Retention methods in exploratory factor analysis (EFA) involve determining how many factors to retain from the initial factor extraction. The goal is to identify a meaningful and interpretable number of factors that adequately represent the underlying structure of the observed variables. Several common retention methods are used for this purpose:
- Kaiser’s Criterion:
- Proposed by Kaiser, this method suggests retaining factors with eigenvalues greater than 1. The eigenvalue represents the amount of variance explained by each factor. Factors with eigenvalues less than 1 are considered to contribute less variance than a single variable, so they are typically excluded.
- Scree Plot Inspection:
- The scree plot is a graphical representation of the eigenvalues in descending order. The point where the curve levels off (referred to as the “elbow” of the scree plot) indicates the number of factors to retain. Factors before the elbow are considered meaningful, while those after it are often considered noise.
- This method is somewhat subjective, and researchers may visually inspect the scree plot to determine the appropriate number of factors.
- Parallel Analysis:
- Parallel analysis is a statistical technique that compares the eigenvalues obtained from the actual data with those obtained from randomly generated data (typically through Monte Carlo simulations) with no underlying factors.
- The number of factors to retain is determined by comparing the actual eigenvalues with the average eigenvalues from the random data. Factors with eigenvalues surpassing the corresponding average eigenvalues are retained.
- Minimum Average Partial (MAP) Test:
- The MAP test involves examining the average partial correlation coefficients for different factor solutions. The solution with the lowest average partial correlation is considered the most interpretable.
- Researchers can examine the average partial correlations for various factor solutions and choose the solution that minimizes these values.

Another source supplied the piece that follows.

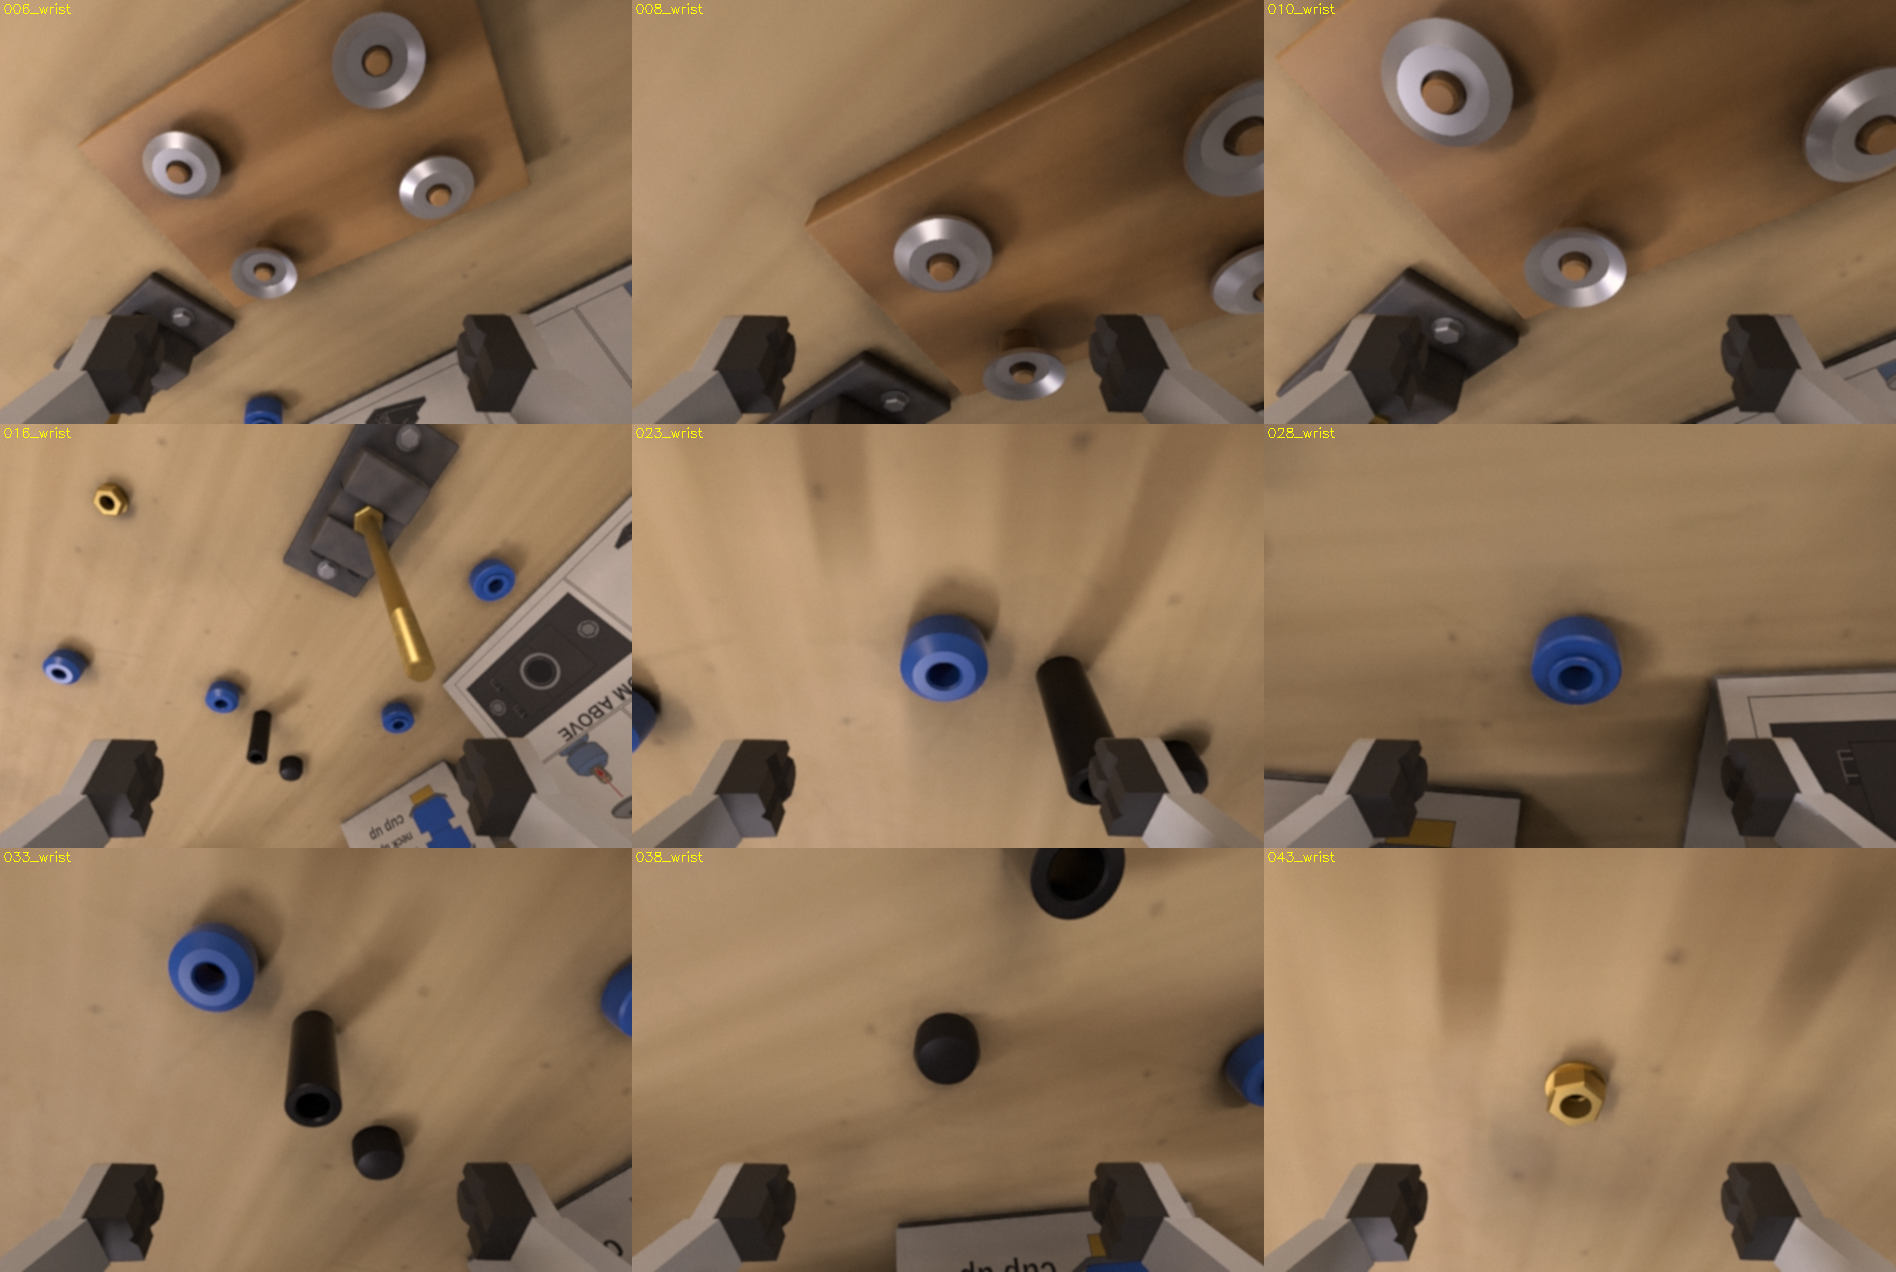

- Velicer’s Minimum Average Partial (MAP) Test:
- Similar to the MAP test, Velicer’s MAP test calculates the average squared partial correlations across different factor solutions. The number of factors corresponding to the minimum average squared partial correlation is retained.
It’s important to note that these retention methods provide guidance, but they are not definitive rules. The choice of the number of factors often involves a combination of statistical criteria, theoretical considerations, and practical interpretability. Researchers may need to use their judgment and consider the context of their study when deciding on the final number of factors to retain in the EFA. Additionally, researchers may explore different factor solutions and compare their interpretability and consistency across multiple methods to ensure robustness in the factor structure.